The point of all this is not so much to coin a new word — God knows
there are enough neologisms already, the reading field surely doesn’t
need a new word for “reading” if “reading” is fine for “reading on a
computer screen” — and for all that I care, the new word could be
“hogwash”, as in “I’m hogwashing ‘Moby Dick’ on my Kindle tonight” –
so the real point of my public crusade/campaign to search for a new
word (if needed, and if useful!) is to point out the need for scholars
and scientists to study the very real differences between reading on
paper and reading on screens, and not just with learned opinions and
surveys, but with hard science — that is to
say, MRI brain scan studies in laboratory settings and hospital rooms
to study — firsthand! up close and personal! — white matter and grey
matter neural pathways and try to ascertain if reading on paper
surfaces lights up different parts of the brain compared to reading on
a screen.

That is all this campaign is about.
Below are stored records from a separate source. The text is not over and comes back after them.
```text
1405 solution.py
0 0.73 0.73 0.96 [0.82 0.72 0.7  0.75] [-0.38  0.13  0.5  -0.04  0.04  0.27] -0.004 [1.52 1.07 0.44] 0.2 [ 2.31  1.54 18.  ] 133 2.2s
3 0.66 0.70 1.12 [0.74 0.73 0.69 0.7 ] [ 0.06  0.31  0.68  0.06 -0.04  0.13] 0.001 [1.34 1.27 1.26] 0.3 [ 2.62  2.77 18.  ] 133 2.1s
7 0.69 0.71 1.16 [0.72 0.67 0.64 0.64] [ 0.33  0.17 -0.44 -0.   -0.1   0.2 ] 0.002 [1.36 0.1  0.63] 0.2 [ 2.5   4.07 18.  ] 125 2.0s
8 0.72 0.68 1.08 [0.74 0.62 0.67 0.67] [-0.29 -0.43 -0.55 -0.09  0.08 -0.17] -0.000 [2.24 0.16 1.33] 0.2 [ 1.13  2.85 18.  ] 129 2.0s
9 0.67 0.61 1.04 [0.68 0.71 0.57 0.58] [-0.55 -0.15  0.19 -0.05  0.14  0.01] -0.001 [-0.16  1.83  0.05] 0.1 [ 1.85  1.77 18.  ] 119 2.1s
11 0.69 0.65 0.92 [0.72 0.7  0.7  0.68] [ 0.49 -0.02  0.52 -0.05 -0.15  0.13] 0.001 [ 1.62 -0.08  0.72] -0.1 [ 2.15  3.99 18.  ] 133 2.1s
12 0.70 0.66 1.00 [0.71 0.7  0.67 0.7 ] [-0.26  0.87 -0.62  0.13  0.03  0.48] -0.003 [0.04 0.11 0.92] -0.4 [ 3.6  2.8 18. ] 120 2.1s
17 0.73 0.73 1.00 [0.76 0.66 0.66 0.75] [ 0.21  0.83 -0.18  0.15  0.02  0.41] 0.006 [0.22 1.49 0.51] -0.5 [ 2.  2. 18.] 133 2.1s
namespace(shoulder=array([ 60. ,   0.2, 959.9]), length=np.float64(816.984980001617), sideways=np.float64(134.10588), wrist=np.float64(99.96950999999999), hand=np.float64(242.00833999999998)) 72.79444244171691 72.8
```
I don’t care to coin a
new name for reading on screens. I am not a name coiner. I have no
interest in coining a new word for screen-reading. If a new word or term
does come to us, great. If not, that’s okay, too. All I want to do
is to egg scientists and
neuro-scientists on to study these issues with MRI scan tissues. Then we will
really know what the differences between paper reading and screen
reading really mean.

Question: Why am I so concerned and seemingly obsessed about this? I
worry about the future of human civilization! If screen-reading turns
out to be a bit inferior to paper reading — in terms of which parts
of the brain light up for things like processing info, retention,
analysis, critical thinking, empathy, digesting, internalizing,
understanding, etc — then we need to know this.

That’s my hunch. That’s all I want to know. Let the brain scans begin!